As the campus prepares for more in-person learning, teaching and research for the fall semester, the U-M Library is getting ready to fully serve those activities.
In the fall, visitors will see a return to many or most in-person services, expanded availability and hours in specialized facilities and study spaces, more ready access to library-use-only collections, and expanded circulation of the physical collection.
Some guidelines are likely to remain to allow for public health recommendations and the processing of materials that have continued to arrive throughout the pandemic, when library buildings were entirely or mostly off-limits.
Throughout the fall, library officials will reassess and expand access and hours as conditions allow. The U-M Library website will have the most up-to-date information about the status of services and buildings.
Because the library will be circulating the physical collection at near pre-pandemic capacity by fall, it will discontinue the HathiTrust Temporary Access Service at the end of the summer term. Even without this emergency access, HathiTrust holds 17.4 million items, all of them fully searchable, and 6.8 million of them open to view, read or download in full.
Faculty who intend to submit requests for fall course materials should do so as soon as possible.
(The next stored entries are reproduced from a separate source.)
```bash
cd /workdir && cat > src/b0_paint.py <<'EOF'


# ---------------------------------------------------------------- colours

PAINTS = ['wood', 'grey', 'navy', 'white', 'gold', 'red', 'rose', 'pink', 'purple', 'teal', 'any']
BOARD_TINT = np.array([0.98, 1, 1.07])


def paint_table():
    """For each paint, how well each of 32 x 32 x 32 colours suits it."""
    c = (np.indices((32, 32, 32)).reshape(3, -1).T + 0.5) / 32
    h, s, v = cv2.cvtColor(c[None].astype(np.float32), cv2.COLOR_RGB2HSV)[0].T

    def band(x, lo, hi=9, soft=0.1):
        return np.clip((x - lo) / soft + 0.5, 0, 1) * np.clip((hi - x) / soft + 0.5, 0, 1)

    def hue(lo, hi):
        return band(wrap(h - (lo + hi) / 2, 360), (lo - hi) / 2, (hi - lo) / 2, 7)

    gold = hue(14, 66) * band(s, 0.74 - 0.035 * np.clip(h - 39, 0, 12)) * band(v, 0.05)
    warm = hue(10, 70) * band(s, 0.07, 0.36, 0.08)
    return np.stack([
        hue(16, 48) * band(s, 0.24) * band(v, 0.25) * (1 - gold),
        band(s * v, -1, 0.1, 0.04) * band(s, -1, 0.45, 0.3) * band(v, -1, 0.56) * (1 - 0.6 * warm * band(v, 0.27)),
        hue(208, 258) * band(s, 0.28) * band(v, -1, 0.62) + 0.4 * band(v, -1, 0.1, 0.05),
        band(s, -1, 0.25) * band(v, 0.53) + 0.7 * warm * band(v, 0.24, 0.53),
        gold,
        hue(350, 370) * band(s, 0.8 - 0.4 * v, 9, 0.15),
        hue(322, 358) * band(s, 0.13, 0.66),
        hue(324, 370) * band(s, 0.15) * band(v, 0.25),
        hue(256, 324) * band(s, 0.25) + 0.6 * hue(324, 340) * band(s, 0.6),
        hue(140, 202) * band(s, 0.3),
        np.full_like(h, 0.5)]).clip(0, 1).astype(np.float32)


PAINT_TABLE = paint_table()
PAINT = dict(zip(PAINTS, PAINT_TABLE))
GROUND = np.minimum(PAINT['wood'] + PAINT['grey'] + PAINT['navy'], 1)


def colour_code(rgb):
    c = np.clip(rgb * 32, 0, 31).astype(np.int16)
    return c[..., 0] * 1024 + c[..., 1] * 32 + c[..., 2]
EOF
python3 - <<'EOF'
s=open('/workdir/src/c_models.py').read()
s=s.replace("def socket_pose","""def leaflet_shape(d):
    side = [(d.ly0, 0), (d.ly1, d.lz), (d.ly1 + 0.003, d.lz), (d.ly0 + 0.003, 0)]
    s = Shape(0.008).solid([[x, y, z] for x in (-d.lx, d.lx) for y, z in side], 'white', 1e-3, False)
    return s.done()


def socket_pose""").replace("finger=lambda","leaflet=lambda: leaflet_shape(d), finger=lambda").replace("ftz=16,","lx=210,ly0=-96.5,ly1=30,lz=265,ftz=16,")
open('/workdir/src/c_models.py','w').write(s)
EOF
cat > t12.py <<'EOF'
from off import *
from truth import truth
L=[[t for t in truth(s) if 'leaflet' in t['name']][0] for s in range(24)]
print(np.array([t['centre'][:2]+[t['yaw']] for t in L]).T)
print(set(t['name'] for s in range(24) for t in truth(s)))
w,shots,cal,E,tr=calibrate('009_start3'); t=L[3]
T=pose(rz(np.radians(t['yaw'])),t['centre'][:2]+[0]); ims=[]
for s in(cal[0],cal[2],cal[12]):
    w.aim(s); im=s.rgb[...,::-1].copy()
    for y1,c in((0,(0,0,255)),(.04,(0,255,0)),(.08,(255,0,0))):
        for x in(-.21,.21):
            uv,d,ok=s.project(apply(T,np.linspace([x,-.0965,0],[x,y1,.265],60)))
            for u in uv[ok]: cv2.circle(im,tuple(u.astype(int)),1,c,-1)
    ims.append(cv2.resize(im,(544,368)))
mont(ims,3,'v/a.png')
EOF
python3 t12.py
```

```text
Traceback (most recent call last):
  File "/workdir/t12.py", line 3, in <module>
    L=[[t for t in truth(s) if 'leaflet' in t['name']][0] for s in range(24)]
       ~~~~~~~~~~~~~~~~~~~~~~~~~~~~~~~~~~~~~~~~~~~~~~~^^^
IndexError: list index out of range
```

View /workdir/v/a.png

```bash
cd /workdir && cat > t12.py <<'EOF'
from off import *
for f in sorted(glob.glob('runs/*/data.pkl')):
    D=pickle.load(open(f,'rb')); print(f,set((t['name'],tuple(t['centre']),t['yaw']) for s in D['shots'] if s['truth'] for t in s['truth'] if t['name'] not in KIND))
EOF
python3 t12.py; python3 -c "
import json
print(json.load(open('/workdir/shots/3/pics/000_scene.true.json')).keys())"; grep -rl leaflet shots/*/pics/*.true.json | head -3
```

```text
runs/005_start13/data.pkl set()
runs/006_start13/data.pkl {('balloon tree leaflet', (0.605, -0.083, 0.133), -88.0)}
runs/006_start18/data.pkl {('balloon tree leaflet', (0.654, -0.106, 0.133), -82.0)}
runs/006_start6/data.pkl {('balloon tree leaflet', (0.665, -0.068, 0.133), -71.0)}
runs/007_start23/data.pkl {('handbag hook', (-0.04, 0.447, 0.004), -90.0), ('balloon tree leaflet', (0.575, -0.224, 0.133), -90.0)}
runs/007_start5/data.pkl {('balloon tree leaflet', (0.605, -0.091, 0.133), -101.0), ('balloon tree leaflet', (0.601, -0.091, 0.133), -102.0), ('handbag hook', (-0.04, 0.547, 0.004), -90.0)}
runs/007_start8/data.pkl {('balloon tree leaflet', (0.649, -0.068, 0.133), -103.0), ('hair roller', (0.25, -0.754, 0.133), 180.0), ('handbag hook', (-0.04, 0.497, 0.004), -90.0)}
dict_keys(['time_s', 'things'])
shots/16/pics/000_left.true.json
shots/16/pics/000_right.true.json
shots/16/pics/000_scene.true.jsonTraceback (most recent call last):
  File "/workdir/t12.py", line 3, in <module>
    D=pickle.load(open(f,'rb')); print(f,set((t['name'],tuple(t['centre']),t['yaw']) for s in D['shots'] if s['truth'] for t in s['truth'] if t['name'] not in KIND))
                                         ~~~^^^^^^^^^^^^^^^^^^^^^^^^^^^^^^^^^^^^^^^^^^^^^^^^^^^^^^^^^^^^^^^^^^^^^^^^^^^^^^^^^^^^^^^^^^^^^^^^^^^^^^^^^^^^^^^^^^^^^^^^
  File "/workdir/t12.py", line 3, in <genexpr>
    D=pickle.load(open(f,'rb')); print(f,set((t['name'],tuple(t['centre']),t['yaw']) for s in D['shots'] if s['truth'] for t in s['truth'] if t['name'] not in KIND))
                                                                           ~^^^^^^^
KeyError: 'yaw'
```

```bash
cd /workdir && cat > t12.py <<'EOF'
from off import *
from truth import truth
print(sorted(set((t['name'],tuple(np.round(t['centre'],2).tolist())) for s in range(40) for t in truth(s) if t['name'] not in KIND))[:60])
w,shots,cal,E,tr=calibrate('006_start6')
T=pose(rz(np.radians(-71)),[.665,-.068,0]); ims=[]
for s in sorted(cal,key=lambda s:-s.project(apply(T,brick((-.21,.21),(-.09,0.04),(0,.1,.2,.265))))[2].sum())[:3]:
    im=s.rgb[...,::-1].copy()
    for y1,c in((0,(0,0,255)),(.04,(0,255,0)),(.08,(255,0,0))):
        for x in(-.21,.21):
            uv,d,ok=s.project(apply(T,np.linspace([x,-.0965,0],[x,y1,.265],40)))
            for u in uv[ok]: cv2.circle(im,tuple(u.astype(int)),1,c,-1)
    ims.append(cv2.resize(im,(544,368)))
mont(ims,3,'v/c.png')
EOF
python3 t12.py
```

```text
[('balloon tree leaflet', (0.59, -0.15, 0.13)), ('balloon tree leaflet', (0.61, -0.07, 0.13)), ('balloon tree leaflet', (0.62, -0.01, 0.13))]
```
While this is always helpful, more lead time is especially important this year. In mid-June, the library will begin migrating the catalog to a new technology platform — the final stage of a multiyear project to modernize the technology used to manage the collection.
During the migration, which will take up to six weeks, library officials will not be able to initiate the acquisition of materials not currently in the collection.
If a fall course will employ materials that a faculty member wants the library to purchase or license, a request must be submitted by May 24 so library staff can help ensure students have the materials they need.
The library will hold all requests for new materials received during the migration and process them after the transition is complete, prioritizing fall course needs.
Last year, library staff created a new service to help faculty find and acquire appropriate course materials, including open access and digital content. That service will continue for the foreseeable future.
Faculty members are encouraged to visit the Course Materials Support web pages and submit requests as soon as possible.